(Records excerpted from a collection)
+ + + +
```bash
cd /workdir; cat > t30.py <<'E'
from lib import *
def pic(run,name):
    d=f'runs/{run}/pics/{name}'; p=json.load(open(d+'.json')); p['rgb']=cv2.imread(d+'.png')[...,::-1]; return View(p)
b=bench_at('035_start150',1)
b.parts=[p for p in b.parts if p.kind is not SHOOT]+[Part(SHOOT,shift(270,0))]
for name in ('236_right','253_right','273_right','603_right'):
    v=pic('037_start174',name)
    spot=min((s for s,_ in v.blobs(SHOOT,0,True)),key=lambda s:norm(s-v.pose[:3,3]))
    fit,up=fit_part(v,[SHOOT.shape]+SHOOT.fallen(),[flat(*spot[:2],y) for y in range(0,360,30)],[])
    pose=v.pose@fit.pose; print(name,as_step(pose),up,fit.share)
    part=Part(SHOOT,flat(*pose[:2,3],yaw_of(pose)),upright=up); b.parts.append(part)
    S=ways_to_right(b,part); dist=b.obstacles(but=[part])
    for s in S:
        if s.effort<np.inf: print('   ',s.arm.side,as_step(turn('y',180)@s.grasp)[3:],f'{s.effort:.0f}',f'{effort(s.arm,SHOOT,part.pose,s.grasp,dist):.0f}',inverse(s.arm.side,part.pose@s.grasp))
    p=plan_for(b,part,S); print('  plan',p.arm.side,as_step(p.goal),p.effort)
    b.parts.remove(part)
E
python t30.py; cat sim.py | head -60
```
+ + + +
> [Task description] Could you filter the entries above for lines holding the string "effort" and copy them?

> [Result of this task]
        if s.effort<np.inf: print('   ',s.arm.side,as_step(turn('y',180)@s.grasp)[3:],f'{s.effort:.0f}',f'{effort(s.arm,SHOOT,part.pose,s.grasp,dist):.0f}',inverse(s.arm.side,part.pose@s.grasp))
    p=plan_for(b,part,S); print('  plan',p.arm.side,as_step(p.goal),p.effort)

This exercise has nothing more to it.